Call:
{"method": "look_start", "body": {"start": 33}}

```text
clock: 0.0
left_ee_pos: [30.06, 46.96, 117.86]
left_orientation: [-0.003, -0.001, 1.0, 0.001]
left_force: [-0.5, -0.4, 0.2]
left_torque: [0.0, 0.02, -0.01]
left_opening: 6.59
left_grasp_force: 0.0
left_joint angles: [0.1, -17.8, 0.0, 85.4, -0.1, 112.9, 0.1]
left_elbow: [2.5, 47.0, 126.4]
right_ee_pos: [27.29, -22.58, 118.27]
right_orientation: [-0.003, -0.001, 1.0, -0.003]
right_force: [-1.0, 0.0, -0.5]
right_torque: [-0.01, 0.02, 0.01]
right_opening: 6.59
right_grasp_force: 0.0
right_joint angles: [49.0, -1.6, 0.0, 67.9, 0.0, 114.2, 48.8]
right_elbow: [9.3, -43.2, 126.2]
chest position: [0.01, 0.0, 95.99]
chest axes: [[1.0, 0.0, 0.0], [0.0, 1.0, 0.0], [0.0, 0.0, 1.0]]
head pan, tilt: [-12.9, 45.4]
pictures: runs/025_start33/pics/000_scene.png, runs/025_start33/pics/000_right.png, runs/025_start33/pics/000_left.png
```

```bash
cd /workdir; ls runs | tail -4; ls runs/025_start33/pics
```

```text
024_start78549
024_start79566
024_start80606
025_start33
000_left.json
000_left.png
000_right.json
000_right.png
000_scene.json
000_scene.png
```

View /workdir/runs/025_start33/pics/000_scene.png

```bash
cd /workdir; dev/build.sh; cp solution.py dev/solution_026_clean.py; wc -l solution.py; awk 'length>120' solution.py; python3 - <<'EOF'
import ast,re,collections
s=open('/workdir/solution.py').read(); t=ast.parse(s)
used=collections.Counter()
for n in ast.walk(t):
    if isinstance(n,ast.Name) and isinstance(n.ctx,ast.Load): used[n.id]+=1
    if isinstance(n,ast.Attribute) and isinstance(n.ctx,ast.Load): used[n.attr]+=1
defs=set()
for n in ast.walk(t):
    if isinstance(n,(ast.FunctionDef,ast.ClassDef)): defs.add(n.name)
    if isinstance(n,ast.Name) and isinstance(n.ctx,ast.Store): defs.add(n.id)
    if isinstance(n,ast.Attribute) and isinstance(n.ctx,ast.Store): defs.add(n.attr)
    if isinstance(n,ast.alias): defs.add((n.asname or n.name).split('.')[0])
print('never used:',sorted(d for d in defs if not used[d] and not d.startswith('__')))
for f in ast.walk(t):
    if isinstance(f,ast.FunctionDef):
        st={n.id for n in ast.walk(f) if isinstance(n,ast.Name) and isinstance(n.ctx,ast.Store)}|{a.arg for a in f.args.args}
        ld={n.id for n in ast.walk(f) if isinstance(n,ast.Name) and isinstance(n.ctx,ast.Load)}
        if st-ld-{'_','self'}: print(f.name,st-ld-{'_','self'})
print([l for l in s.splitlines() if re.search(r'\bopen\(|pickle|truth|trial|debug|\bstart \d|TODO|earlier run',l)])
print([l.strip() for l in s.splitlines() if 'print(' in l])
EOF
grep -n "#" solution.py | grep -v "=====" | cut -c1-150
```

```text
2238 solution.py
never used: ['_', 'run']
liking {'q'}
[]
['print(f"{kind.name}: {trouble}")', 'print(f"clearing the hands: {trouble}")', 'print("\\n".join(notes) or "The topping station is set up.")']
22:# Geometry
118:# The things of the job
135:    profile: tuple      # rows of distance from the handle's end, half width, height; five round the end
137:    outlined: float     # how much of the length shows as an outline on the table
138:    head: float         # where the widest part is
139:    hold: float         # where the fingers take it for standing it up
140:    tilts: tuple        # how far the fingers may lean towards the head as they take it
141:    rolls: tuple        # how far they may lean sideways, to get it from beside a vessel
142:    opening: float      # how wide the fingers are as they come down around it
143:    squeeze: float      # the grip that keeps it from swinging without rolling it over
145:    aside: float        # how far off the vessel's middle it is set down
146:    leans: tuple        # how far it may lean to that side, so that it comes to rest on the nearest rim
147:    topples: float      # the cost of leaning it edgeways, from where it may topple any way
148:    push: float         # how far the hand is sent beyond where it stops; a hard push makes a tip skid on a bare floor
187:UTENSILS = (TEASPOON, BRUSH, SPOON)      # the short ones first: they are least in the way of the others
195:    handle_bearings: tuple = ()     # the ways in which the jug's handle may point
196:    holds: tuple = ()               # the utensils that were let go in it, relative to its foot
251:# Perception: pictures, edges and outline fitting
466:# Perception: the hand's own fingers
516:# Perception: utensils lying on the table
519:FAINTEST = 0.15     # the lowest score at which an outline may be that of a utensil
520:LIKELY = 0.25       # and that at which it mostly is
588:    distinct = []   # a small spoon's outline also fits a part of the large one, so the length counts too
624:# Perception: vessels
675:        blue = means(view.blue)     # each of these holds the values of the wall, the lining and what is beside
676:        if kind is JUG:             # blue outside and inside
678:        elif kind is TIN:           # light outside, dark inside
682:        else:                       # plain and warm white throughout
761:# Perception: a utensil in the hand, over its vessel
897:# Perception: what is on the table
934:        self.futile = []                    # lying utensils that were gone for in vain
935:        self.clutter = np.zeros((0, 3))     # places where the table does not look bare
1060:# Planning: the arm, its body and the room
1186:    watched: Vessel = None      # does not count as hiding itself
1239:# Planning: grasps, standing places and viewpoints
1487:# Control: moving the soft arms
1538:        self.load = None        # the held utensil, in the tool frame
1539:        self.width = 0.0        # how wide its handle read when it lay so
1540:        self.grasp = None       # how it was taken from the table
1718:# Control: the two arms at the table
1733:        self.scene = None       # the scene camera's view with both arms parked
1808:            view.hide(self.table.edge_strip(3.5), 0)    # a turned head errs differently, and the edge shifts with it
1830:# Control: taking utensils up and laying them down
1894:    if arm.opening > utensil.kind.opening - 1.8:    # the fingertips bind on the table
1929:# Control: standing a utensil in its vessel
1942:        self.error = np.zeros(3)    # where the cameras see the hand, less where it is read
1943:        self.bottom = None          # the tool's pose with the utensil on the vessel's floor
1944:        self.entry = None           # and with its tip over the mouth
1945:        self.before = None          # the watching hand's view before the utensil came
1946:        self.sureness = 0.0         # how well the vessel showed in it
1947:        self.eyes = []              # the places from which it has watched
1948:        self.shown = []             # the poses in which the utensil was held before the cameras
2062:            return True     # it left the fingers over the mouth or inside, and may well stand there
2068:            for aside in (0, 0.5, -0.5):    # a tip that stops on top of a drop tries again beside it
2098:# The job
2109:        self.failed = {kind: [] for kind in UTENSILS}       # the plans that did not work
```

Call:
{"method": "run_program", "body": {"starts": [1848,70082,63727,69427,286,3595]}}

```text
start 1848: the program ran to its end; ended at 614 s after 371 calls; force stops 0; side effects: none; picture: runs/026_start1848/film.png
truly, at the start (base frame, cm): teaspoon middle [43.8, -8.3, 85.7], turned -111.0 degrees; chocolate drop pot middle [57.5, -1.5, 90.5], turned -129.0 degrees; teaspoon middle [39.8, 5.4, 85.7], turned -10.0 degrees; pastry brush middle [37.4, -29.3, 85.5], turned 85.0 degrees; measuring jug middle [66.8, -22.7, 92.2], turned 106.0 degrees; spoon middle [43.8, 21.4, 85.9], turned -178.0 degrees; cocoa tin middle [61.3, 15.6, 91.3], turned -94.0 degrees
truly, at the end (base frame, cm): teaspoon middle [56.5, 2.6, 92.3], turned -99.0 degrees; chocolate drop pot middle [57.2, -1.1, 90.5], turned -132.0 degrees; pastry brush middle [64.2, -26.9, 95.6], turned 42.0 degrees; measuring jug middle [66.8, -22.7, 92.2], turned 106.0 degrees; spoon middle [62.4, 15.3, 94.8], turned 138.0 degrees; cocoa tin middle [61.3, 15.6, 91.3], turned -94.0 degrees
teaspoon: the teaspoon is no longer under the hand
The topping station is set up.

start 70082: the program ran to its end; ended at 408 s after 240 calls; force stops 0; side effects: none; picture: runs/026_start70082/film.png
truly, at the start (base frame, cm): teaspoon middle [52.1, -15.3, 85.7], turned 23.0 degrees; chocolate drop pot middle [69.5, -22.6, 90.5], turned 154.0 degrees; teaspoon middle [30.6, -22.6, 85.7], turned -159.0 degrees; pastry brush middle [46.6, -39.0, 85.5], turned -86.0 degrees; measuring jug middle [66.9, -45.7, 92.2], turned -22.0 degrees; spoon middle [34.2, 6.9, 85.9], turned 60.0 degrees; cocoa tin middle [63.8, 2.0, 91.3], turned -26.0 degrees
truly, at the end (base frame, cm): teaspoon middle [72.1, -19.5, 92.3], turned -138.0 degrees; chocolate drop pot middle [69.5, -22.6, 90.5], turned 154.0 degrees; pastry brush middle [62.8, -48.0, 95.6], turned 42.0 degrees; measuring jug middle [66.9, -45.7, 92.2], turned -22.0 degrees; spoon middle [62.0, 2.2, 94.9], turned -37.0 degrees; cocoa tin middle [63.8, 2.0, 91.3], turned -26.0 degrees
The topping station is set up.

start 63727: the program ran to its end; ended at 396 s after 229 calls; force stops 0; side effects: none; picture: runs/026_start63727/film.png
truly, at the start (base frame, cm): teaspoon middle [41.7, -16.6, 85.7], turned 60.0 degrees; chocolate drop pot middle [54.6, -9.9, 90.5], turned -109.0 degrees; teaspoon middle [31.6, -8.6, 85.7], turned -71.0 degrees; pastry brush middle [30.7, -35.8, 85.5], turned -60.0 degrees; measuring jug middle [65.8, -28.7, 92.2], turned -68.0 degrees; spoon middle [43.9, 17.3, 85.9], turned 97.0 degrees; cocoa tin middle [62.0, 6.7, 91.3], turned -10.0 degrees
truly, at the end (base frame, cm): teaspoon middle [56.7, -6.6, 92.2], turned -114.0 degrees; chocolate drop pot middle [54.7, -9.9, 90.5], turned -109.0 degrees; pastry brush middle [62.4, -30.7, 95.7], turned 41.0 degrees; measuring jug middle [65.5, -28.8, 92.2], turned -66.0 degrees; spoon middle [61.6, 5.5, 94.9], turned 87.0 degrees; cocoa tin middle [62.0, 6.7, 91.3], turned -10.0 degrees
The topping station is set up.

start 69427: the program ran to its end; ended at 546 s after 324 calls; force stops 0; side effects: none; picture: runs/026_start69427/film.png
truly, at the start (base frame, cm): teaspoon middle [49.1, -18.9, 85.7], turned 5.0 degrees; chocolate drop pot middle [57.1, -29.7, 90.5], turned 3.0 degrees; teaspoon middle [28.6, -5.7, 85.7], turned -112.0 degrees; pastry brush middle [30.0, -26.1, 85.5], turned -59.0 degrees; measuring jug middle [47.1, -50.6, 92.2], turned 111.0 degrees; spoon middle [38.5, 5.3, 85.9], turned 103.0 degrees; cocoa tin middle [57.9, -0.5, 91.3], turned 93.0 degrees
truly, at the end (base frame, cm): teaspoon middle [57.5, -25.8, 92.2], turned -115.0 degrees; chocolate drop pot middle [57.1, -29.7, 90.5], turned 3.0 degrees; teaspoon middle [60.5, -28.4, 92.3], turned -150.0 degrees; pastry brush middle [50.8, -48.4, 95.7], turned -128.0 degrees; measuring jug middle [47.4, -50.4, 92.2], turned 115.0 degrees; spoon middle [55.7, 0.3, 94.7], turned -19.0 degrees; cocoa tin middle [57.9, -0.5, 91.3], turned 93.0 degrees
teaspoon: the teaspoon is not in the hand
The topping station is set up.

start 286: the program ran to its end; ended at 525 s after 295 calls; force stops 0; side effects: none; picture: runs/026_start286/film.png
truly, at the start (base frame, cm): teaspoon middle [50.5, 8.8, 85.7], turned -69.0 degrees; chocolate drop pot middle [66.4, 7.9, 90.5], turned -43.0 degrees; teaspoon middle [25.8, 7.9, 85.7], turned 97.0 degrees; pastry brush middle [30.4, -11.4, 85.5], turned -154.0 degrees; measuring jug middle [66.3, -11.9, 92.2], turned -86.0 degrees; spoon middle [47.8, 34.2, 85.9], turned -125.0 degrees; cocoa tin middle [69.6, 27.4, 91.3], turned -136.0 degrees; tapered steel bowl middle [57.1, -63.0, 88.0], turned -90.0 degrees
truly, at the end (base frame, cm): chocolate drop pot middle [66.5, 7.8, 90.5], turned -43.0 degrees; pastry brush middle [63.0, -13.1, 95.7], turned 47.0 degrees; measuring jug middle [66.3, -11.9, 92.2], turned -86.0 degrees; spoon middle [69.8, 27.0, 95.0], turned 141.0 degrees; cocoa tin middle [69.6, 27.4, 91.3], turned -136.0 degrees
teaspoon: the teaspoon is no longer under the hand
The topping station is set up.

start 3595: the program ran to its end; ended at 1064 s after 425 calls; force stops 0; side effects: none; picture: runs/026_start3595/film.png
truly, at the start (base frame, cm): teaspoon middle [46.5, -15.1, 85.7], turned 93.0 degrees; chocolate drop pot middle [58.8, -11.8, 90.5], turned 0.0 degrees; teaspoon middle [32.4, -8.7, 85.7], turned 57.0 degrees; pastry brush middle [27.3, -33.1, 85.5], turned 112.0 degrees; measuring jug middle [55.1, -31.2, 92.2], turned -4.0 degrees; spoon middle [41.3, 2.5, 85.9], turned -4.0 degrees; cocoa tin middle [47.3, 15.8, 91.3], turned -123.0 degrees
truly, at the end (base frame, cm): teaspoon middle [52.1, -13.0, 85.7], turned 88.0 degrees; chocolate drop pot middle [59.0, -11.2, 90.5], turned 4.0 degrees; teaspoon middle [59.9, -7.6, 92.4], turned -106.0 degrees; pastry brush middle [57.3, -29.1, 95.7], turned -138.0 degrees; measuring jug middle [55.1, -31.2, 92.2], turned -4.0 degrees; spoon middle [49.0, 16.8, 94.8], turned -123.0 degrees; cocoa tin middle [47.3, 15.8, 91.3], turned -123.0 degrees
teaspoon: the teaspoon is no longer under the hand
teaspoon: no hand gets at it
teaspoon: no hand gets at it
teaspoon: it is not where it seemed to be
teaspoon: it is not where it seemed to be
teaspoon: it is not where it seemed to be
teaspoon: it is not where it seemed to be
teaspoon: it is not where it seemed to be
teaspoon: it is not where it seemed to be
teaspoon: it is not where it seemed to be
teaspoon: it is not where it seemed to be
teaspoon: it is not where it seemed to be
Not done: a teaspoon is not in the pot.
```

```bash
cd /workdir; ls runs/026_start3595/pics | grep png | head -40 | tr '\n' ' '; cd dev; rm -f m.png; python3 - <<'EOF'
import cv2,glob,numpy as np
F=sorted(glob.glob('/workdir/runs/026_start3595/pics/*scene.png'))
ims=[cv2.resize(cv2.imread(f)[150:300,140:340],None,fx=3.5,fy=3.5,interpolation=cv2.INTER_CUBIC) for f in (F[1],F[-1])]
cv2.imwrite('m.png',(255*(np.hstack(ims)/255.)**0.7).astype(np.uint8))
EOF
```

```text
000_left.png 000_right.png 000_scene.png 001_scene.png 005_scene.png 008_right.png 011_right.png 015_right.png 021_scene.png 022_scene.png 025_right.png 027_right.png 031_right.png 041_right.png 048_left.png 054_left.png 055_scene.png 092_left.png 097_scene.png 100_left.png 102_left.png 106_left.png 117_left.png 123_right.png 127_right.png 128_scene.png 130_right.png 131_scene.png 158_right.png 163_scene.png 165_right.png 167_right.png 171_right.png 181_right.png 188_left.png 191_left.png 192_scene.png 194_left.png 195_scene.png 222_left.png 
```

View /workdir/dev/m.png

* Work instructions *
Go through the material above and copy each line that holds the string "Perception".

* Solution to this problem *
251:# Perception: pictures, edges and outline fitting
466:# Perception: the hand's own fingers
516:# Perception: utensils lying on the table
624:# Perception: vessels
761:# Perception: a utensil in the hand, over its vessel
897:# Perception: what is on the table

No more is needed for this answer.